Trump and his Cabinet’s distrust of the legacy staffers in the CIA and State Department, relative to his predecessors, also serves in Qatar’s favor, according to Fitton-Brown.
While Trump’s favor has sent it to new heights over the past year, Fitton-Brown said support for Qatar in the U.S. is largely bipartisan.

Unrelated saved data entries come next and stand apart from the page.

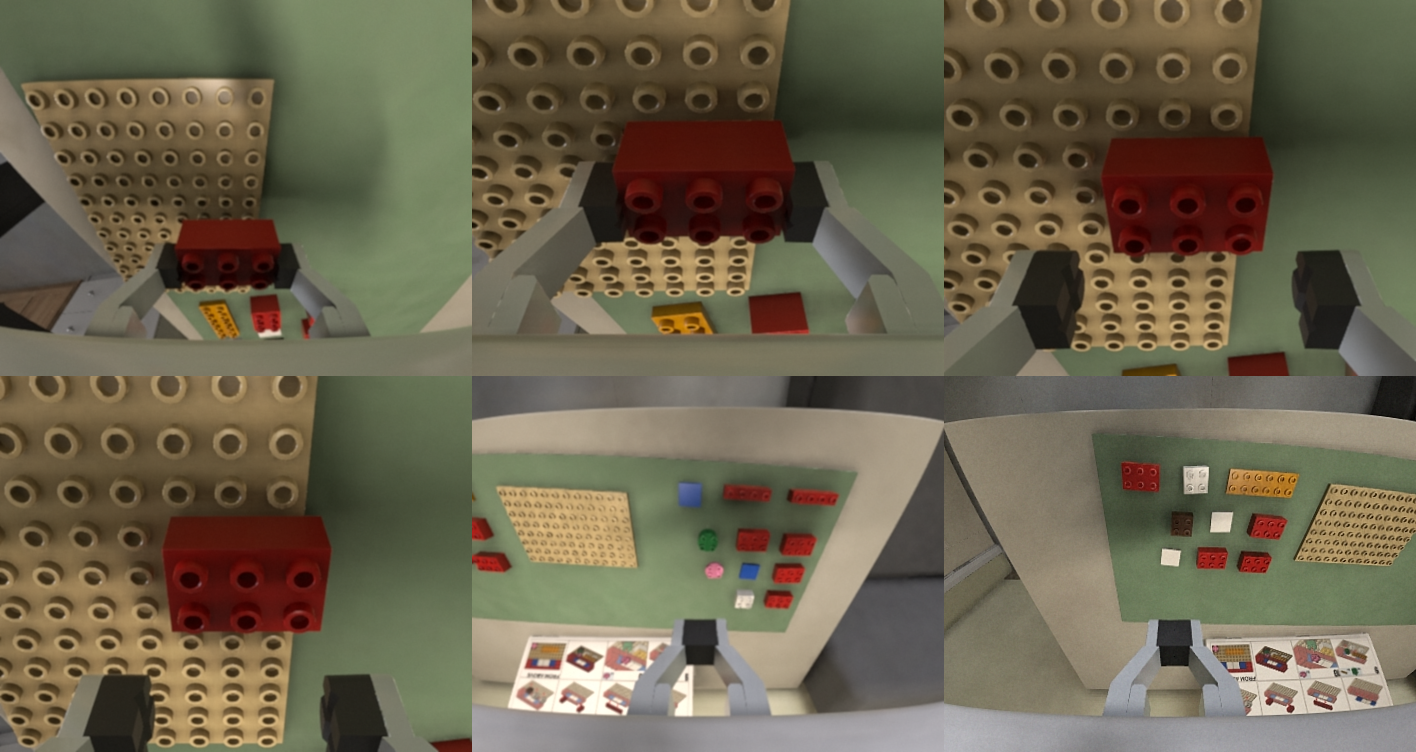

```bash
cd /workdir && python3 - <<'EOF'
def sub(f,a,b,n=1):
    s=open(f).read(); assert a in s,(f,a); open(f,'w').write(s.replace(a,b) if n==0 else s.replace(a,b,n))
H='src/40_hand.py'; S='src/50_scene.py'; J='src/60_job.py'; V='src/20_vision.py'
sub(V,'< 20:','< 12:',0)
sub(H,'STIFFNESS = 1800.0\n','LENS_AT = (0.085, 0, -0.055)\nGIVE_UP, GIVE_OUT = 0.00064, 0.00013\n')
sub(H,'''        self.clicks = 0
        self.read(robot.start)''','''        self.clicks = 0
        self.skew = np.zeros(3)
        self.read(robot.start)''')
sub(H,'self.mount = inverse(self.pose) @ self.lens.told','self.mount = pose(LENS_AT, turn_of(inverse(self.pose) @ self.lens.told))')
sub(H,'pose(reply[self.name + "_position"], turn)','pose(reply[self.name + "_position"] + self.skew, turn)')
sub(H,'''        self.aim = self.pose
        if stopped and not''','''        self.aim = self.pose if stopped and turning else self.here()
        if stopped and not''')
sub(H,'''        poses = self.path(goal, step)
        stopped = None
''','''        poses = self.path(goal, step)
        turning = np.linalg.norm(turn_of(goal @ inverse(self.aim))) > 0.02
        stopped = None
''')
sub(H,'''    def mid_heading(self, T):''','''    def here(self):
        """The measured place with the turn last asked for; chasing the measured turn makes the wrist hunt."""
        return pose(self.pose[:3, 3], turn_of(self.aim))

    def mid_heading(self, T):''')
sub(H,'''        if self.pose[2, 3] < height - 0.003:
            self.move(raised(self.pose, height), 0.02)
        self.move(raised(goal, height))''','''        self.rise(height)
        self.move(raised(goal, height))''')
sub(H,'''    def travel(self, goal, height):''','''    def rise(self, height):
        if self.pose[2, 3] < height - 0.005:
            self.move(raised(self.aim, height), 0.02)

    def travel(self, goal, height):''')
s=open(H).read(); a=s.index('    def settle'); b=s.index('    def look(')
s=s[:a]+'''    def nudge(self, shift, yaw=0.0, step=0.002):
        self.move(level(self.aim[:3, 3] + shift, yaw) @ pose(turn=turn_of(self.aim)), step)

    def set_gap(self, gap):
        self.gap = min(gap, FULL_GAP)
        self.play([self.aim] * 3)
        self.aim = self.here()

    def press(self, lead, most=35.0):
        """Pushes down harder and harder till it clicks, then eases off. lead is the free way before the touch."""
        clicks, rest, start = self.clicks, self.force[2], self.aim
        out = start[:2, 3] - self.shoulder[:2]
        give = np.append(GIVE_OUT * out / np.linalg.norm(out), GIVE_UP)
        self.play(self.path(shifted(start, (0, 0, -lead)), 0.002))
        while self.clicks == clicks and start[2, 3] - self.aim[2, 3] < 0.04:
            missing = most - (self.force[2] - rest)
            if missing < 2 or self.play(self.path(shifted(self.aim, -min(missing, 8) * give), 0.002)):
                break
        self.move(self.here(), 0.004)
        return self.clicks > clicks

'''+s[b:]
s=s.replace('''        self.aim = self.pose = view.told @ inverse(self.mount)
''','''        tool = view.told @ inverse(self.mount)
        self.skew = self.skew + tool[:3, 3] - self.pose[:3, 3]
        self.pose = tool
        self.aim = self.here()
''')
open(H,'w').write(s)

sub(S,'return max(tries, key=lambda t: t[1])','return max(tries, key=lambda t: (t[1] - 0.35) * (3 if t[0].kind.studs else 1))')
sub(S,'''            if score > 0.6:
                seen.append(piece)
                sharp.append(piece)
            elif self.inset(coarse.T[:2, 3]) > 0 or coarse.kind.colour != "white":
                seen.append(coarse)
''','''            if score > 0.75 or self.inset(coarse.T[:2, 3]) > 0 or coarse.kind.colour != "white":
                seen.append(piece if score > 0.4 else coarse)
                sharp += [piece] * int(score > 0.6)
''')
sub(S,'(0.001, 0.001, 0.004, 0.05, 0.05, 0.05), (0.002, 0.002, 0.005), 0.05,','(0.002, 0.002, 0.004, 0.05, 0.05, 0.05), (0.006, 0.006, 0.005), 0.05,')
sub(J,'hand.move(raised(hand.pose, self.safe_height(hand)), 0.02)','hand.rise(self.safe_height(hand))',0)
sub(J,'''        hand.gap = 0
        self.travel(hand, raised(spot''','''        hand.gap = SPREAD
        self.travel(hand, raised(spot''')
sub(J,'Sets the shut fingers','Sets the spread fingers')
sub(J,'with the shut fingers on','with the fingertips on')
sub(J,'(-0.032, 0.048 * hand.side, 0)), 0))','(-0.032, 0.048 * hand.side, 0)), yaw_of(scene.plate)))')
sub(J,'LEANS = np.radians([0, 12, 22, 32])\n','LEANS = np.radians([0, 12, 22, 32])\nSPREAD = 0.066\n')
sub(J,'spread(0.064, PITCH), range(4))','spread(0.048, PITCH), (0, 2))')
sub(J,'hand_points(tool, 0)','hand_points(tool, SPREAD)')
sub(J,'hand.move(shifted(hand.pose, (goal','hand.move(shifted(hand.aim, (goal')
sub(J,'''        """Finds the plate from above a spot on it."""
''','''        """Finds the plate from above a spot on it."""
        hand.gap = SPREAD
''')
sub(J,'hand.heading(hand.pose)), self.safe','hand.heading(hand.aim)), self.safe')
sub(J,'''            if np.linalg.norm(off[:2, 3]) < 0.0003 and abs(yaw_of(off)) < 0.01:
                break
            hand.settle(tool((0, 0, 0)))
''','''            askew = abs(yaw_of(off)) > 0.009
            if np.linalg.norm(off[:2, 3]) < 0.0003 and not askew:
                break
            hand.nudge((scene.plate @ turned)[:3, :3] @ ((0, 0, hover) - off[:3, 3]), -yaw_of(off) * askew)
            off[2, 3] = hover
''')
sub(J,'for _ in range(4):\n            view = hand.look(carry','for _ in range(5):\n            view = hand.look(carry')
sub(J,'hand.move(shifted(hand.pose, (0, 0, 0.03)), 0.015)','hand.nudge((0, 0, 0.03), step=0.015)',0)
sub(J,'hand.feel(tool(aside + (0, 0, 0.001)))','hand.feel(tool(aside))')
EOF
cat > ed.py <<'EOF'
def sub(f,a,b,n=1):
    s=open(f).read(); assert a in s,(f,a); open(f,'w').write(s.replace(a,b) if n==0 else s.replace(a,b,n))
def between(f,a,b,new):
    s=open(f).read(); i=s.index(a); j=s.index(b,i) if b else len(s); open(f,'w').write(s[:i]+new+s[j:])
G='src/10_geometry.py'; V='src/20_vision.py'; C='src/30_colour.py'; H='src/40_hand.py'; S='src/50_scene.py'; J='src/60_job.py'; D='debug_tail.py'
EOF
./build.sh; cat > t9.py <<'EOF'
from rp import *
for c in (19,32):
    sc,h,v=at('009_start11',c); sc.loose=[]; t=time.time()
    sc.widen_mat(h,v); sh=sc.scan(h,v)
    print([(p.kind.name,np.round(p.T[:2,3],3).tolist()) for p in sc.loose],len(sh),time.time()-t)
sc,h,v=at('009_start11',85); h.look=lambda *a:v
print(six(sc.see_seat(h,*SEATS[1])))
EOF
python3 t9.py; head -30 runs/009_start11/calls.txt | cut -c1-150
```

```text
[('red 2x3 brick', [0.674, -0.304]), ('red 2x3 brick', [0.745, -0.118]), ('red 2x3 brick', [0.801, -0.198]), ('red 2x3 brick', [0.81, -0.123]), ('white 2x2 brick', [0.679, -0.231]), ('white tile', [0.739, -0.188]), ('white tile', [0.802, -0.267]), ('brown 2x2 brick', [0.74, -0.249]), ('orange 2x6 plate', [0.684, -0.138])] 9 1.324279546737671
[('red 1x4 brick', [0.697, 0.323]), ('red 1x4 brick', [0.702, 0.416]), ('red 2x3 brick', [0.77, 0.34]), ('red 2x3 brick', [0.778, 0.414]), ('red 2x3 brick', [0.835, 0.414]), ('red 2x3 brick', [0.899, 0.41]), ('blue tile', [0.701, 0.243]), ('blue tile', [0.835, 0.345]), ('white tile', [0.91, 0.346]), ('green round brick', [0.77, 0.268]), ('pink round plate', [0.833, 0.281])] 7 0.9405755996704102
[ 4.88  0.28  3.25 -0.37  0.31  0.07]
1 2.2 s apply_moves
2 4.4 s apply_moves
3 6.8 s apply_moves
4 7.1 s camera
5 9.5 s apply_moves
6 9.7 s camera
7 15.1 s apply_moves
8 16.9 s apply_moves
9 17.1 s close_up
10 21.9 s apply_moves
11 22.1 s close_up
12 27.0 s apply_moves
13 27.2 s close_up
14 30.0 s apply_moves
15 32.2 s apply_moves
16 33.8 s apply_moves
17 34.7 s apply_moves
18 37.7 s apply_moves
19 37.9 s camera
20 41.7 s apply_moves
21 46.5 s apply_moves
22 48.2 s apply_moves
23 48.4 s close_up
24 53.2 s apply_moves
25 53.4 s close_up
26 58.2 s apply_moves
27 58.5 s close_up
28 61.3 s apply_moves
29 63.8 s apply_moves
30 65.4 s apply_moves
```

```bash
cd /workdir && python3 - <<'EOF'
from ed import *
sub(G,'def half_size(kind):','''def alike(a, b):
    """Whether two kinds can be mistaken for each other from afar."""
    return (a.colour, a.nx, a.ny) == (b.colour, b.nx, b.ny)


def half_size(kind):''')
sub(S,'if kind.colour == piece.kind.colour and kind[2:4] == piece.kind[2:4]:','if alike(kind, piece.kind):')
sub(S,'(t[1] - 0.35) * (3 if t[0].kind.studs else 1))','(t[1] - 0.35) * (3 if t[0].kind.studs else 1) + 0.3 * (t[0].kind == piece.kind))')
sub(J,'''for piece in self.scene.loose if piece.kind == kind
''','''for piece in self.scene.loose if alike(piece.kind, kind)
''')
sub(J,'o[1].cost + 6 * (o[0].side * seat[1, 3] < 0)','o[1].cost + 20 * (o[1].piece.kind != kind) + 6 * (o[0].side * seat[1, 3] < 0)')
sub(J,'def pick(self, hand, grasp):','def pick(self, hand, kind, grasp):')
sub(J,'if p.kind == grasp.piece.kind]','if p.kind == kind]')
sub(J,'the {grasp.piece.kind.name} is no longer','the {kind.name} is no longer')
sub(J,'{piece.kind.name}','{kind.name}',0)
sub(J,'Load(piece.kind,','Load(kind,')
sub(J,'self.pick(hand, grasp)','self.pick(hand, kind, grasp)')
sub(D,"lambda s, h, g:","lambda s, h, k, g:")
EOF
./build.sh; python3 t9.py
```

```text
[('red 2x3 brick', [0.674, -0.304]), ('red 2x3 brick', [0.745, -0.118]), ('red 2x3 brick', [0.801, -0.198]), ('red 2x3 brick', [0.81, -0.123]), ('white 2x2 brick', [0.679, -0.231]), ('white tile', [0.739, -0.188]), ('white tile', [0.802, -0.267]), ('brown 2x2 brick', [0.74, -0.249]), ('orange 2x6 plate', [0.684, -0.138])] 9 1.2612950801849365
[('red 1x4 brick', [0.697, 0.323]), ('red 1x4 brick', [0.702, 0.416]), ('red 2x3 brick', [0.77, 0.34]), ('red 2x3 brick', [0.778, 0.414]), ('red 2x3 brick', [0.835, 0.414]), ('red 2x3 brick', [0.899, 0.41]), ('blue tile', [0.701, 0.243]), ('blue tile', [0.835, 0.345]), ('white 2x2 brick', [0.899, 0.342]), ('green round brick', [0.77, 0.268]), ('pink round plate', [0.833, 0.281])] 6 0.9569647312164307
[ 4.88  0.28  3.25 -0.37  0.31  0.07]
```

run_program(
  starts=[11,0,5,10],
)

Democratic and Republican administrations have used it as a mediating tool, seeing the utility in a neutral but friendly third space to host discussions and communicate with distrusted powers it doesn’t want to meet with directly, such as Iran, Hamas, and the Taliban.
“The fact is, the Qataris were the people to call when you were stuck and didn’t know what to do, and you needed someone who could talk to an adversary and provide a location for meetings,” Fitton-Brown said.
Most importantly, he argued, Qatar has a special knack for “ingratiating themselves with Western partners, not just the United States.”
He described the Gulf nation’s leadership corps as “agile and charming,” knowing how to best win the favor of Western governments.
Though Qatar has been “amazingly successful in convincing the Trump administration that it’s a useful partner,” Fitton-Brown said, others are less convinced of their utility.
HOW TURKEY CAME TO POSITION ITSELF AS A DOMINANT POWER IN THE MIDDLE EAST AND BEYOND
Qatari mediation often results in a delayed crisis rather than resolving it, and the diplomatic missions sent by less desirable actors create their own problems. The diplomatic offices of terrorist groups in Doha, such as Hamas and the Houthis, are known to double as fundraising and espionage fronts.
Whatever the concerns, however, Doha’s role in negotiating a deal to presumably end the war between the U.S. and Iran, in terms that Trump finds favorable, is guaranteed to win it further mediation ventures in the near future.